Durch ein verändertes Umweltbewusstsein in Gesellschaft und Politik sowie durch die verstärkte Zunahme an elektrisch unterstützenden bzw. betriebenen Fahrrädern (Pedelecs und E-Bikes) wird der Radverkehrsanteil, auch in topographisch bewegten Regionen, in naher Zukunft weiter zunehmen.

Im Fokus dieses kreisweiten Radverkehrskonzeptes steht deshalb der Radfahrende im Alltagsverkehr.

Im Gegensatz zum touristischen Radfahrenden möchte der Alltagsradfahrende, also all jene, die auf dem Weg zur Arbeit, Ausbildung, Schule, Bahnhof oder für Erledigungen und Besuche das Fahrrad nutzen wollen, eine möglichst direkte, steigungs- und umwegarme Verbindung zu ihren jeweiligen Zielen nutzen können.

In einem kreisweiten Konzept liegt das Hauptaugenmerk auf den regionalen Verbindungen, also den Verbindungen zwischen den zentralen Orten. Hierbei existiert dann in der Regel nur eine Verbindung zwischen zwei Kommunen. Zwar wird angestrebt die Erreichbarkeit möglichst aller Quellen und Ziele des Radverkehrs zu ermöglichen. Es ist jedoch nicht in jedem Fall möglich jedes Ziel direkt einzubinden. Dies ist Aufgabe kommunaler Konzepte und Radverkehrsnetze.
Bei einem kommunalen Konzept stehen dagegen alle Ziele des Alltagsradverkehrs in den Grenzen der Kommune im Zentrum der Betrachtung, d.h. letztlich ist nahezu jeder Weg und jede Straße Teil eines solchen kommunalen Konzepts.

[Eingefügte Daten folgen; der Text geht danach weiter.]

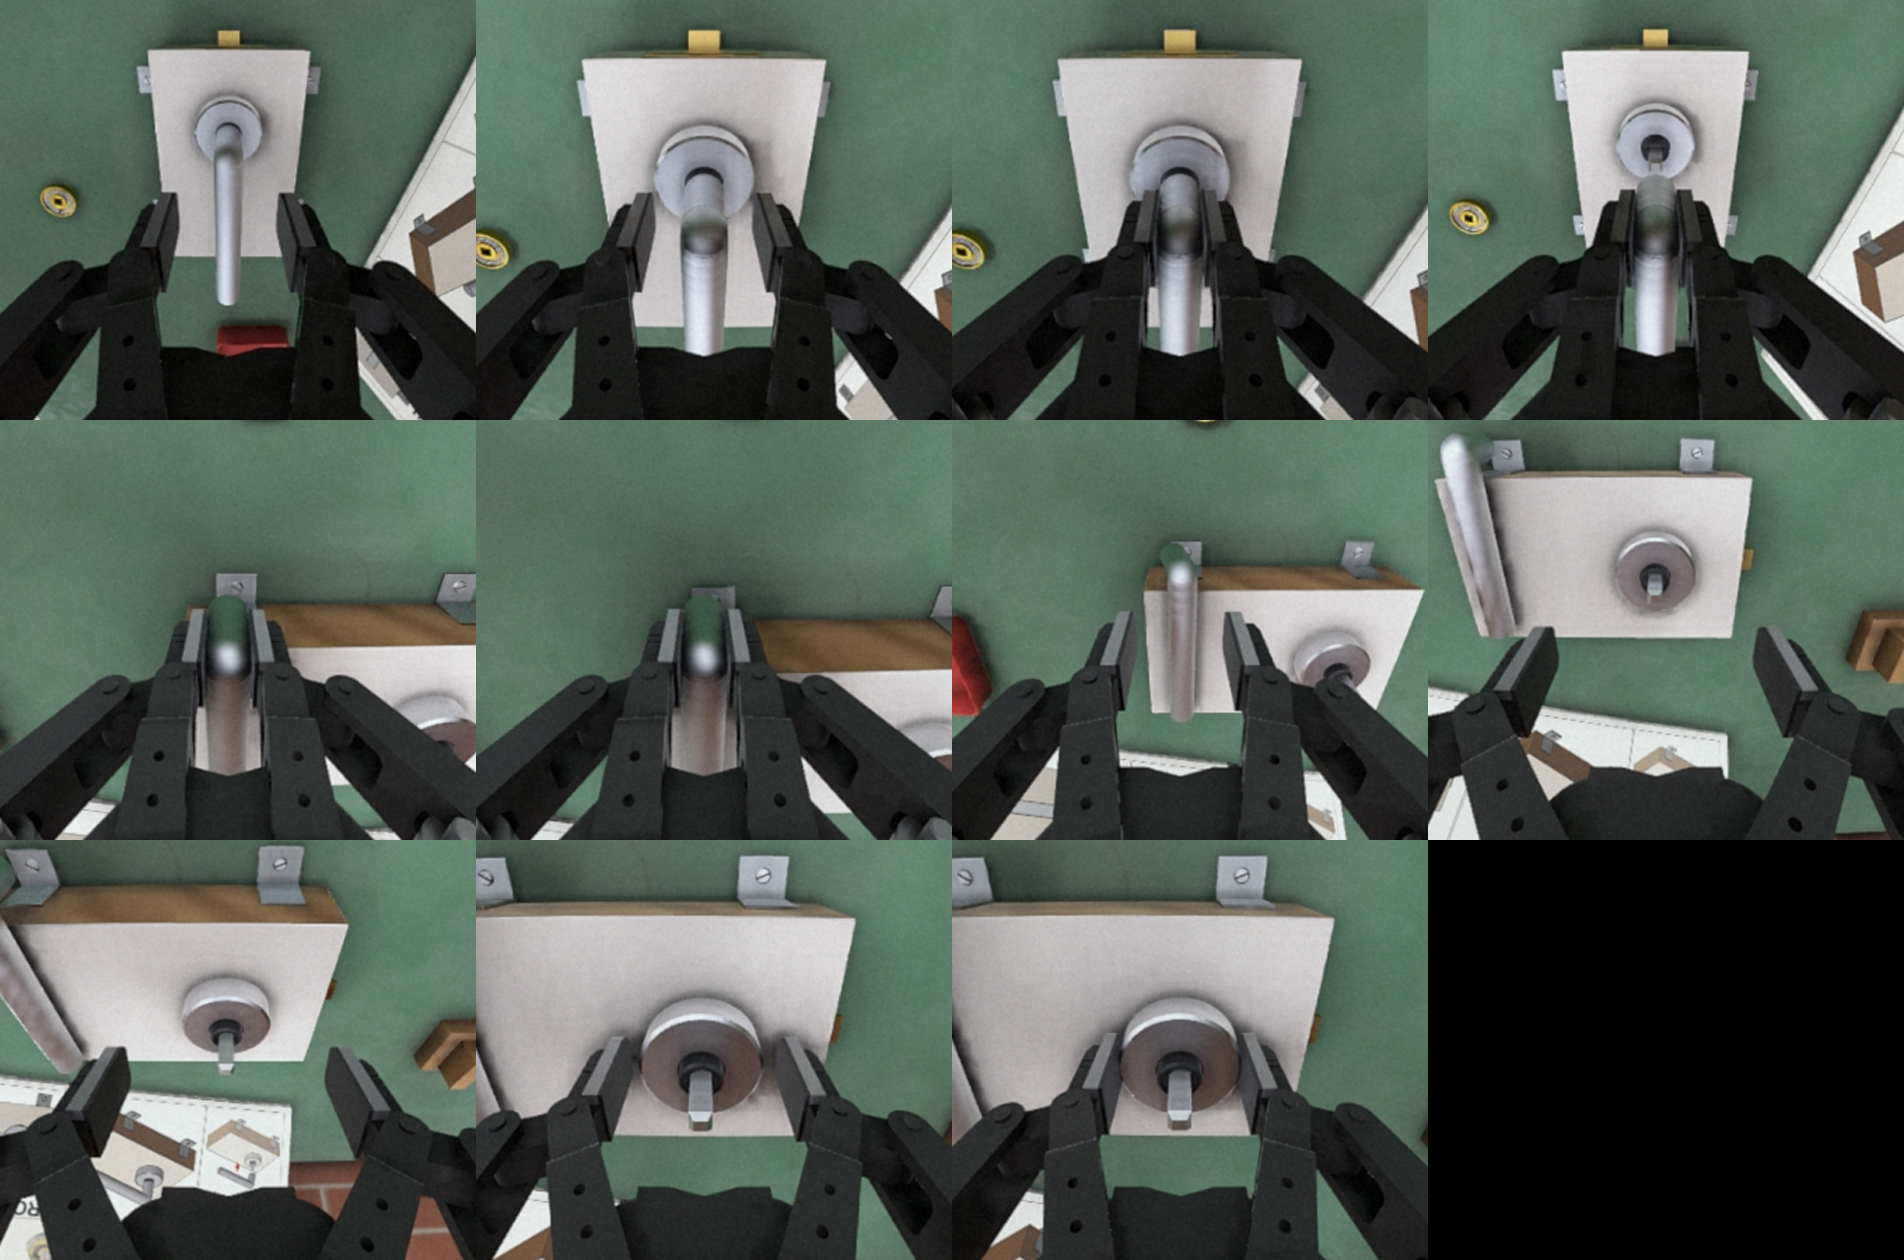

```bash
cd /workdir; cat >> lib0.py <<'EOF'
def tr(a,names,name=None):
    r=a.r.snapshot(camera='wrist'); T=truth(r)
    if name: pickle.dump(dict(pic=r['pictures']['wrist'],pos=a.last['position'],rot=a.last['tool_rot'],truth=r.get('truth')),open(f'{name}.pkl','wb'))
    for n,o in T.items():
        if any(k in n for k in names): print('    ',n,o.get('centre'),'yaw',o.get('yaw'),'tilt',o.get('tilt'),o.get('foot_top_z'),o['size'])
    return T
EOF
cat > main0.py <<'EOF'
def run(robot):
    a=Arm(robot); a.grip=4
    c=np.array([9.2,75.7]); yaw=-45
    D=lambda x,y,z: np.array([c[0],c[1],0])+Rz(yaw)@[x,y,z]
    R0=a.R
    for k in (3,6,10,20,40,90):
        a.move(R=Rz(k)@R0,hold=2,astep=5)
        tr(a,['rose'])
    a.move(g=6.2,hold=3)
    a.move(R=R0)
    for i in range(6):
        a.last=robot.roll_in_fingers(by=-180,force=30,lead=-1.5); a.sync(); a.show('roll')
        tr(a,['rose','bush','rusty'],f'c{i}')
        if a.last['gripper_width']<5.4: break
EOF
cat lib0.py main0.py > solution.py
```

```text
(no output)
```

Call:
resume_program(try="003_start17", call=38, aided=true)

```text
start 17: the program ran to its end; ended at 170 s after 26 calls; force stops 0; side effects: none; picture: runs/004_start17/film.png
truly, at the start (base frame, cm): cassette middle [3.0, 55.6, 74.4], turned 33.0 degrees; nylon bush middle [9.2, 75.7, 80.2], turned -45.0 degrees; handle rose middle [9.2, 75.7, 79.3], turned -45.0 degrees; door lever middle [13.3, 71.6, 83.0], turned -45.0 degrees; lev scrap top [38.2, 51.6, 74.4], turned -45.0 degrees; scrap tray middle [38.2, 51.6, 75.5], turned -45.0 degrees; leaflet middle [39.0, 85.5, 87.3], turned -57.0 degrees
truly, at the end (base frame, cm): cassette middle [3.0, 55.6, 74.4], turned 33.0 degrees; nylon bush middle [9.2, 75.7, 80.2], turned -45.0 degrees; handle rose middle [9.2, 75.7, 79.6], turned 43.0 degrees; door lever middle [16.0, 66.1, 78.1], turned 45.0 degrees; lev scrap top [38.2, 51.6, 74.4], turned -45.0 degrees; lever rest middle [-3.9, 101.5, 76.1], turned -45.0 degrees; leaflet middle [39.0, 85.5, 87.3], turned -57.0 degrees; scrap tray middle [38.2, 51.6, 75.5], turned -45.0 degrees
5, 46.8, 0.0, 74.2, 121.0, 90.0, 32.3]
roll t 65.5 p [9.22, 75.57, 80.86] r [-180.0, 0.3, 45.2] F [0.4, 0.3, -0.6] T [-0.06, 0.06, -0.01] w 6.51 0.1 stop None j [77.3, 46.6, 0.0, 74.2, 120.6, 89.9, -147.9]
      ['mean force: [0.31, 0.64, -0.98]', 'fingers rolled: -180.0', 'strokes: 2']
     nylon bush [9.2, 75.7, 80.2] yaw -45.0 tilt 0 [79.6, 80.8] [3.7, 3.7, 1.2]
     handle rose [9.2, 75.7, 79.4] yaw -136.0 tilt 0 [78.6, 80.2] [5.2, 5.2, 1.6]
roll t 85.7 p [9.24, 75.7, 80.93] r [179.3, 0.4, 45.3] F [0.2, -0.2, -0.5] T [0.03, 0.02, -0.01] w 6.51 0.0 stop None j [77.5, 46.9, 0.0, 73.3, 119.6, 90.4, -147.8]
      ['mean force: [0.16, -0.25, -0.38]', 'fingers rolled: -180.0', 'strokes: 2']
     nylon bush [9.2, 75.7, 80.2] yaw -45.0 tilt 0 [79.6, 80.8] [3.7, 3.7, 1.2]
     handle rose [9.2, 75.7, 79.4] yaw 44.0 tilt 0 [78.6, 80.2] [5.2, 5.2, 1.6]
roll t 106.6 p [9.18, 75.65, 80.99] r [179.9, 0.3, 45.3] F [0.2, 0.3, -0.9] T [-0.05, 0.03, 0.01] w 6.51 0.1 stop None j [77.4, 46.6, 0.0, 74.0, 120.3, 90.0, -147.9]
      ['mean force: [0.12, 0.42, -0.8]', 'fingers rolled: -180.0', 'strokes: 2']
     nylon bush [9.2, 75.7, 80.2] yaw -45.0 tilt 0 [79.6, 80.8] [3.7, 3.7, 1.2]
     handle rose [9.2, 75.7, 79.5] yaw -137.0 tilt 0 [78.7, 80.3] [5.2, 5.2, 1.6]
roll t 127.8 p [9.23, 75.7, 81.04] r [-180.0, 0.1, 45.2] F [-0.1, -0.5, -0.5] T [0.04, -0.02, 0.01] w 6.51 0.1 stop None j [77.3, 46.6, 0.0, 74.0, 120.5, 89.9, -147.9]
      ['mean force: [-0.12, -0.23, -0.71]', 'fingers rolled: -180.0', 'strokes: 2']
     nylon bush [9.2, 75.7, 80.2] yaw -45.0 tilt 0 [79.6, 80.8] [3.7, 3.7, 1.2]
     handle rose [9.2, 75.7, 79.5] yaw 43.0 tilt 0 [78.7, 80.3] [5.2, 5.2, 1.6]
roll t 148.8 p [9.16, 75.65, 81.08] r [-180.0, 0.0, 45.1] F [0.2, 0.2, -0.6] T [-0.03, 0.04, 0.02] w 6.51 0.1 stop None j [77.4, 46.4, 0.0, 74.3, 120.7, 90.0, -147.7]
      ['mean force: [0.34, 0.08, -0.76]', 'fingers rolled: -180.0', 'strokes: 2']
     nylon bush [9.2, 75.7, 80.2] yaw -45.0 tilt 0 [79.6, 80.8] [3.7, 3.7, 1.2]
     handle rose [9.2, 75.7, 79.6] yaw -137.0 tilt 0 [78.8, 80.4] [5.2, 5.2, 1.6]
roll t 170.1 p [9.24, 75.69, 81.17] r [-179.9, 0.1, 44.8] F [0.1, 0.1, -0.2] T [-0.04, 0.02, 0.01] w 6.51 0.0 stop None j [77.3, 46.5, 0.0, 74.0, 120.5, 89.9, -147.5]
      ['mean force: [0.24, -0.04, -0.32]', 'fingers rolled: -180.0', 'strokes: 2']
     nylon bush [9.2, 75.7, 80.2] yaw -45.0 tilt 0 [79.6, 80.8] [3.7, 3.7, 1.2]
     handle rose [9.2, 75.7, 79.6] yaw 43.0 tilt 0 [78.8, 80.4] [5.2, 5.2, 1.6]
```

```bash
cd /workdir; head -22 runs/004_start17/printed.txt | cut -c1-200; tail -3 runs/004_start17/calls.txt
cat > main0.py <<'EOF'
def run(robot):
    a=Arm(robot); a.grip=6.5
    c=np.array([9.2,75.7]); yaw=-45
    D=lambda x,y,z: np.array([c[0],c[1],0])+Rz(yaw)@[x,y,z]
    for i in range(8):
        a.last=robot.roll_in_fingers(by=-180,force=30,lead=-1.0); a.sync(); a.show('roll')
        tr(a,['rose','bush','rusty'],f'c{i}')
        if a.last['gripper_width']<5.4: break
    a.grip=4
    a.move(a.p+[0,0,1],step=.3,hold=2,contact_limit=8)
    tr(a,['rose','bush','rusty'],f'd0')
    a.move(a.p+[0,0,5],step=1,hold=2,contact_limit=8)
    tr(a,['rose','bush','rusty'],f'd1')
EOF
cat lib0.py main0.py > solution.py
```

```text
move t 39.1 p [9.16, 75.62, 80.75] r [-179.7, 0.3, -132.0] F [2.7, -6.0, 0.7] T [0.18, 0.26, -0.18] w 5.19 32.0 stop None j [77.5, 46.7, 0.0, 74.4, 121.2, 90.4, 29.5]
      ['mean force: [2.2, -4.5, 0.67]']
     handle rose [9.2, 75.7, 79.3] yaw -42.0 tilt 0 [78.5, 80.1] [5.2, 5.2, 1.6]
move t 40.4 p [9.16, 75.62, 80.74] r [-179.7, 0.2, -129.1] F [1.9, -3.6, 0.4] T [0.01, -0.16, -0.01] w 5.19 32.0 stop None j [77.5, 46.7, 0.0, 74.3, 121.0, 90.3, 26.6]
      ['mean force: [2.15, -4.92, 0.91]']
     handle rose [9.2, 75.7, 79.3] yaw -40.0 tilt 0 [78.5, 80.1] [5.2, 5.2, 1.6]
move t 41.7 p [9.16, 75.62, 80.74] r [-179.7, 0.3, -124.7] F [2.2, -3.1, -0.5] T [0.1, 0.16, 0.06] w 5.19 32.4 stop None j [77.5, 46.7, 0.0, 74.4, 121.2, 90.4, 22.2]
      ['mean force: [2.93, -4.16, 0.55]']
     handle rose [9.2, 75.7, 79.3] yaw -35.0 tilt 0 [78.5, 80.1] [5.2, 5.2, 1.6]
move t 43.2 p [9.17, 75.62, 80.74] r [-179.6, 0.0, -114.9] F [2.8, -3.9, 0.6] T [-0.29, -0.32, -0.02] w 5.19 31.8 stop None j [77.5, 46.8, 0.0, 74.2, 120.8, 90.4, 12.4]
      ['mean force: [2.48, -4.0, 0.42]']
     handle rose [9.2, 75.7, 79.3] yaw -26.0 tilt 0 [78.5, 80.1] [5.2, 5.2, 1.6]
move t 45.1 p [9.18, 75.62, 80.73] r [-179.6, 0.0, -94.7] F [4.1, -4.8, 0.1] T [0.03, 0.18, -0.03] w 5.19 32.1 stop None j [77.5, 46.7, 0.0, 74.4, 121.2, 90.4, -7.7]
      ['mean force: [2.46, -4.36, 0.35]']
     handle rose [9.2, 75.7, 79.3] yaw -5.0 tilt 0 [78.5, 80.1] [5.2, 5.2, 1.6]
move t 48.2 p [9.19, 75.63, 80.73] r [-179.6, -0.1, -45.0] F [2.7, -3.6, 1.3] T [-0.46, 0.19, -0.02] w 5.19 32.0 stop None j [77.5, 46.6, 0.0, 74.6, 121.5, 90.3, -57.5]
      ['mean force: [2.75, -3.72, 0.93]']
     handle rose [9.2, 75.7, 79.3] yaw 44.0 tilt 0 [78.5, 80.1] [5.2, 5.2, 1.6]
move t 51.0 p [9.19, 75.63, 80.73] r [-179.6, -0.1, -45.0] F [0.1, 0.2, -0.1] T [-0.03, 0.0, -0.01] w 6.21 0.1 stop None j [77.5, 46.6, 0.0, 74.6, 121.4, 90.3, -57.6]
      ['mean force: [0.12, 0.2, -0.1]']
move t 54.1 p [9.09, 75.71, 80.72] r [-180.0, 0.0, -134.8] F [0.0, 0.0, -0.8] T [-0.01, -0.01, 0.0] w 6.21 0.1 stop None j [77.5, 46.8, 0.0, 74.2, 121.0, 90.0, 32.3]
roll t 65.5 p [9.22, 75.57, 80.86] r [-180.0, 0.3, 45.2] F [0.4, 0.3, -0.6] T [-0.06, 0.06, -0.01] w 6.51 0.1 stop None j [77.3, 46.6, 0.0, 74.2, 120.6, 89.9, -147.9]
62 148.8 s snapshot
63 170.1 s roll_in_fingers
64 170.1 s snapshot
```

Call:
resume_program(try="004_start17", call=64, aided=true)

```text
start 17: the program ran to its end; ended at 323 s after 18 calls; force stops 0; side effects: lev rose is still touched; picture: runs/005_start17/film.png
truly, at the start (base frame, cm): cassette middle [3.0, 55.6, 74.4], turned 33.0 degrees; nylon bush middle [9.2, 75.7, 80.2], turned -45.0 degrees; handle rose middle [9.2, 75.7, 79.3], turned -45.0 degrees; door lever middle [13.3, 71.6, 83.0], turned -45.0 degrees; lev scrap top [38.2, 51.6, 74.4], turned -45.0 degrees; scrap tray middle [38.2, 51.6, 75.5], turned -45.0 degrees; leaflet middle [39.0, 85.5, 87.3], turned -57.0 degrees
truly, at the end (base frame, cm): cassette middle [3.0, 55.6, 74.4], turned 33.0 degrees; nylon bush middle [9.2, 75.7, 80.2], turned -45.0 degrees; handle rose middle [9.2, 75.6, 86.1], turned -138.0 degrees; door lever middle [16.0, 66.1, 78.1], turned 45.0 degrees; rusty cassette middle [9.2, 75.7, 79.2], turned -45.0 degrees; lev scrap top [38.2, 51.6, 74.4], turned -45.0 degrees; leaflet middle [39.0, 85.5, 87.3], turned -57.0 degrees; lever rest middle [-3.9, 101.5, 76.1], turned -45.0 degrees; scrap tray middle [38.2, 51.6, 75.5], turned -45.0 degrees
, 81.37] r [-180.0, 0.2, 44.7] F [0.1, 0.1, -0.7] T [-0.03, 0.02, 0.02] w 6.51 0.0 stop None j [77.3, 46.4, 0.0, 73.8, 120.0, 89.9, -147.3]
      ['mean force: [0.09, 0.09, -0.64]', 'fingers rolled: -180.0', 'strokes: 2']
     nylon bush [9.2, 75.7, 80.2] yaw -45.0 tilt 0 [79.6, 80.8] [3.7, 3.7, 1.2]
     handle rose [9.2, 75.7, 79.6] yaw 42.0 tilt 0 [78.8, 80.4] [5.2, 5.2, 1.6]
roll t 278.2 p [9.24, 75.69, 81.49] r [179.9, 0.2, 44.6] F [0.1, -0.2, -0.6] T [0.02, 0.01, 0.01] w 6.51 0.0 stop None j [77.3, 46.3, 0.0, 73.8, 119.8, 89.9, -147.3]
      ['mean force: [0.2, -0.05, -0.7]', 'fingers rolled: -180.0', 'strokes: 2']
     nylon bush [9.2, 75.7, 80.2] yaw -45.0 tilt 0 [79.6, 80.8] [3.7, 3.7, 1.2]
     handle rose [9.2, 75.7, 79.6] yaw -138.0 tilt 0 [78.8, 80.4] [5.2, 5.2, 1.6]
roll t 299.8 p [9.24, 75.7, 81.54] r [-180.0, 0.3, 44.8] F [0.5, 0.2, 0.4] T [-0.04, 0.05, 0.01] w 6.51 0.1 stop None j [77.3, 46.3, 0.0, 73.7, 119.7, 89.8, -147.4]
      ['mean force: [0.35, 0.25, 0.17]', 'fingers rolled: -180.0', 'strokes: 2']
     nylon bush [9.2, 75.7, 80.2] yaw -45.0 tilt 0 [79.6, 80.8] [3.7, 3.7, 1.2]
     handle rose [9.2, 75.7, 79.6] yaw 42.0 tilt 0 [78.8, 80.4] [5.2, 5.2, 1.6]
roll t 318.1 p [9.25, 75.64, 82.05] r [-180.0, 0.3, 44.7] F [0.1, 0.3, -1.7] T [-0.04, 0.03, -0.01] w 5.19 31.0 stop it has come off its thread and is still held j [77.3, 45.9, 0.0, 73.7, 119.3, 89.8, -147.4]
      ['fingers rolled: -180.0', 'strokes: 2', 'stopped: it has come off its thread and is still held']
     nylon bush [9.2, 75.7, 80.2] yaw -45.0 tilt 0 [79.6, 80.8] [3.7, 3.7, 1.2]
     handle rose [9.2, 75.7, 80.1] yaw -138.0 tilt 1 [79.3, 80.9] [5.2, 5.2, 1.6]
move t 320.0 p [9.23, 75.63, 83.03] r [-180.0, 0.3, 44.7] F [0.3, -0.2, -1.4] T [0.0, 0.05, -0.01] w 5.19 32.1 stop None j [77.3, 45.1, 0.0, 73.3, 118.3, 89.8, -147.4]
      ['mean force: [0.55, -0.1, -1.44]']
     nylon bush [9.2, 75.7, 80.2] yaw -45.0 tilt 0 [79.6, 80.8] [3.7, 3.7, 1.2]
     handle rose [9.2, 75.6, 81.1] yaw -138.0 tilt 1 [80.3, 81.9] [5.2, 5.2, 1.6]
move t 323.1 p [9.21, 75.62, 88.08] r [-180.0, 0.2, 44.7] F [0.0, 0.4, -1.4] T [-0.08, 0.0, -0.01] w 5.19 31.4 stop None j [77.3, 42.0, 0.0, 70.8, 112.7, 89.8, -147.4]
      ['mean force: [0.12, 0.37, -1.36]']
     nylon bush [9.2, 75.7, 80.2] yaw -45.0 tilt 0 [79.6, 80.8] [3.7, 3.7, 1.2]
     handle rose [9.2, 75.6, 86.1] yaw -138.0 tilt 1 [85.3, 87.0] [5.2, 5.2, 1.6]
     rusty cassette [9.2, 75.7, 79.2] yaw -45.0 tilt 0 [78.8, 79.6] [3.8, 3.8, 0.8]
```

Im Rahmen dieses Projekts wird ein kreisweites Netz entwickelt, befahren und die Infrastruktur erfasst. Die Mängel der Infrastruktur werden analysiert und hieraus Maßnahmenvorschlägen zur Beseitigung und Optimierung der Radverkehrsverbindungen abgeleitet.

Wenn Sie etwas Zeit mitbringen, dann können Sie sich das folgende Video, in dem Ihnen der Ablauf des Projektes näher gebracht werden soll, gerne ansehen. Sollte Ihnen das Video nicht angezeigt werden, dann können Sie das Video alternativ auf YouTube betrachten.
Wenn Sie die verwendete Präsentation herunterladen wollen, dann klicken Sie auf folgenden Link.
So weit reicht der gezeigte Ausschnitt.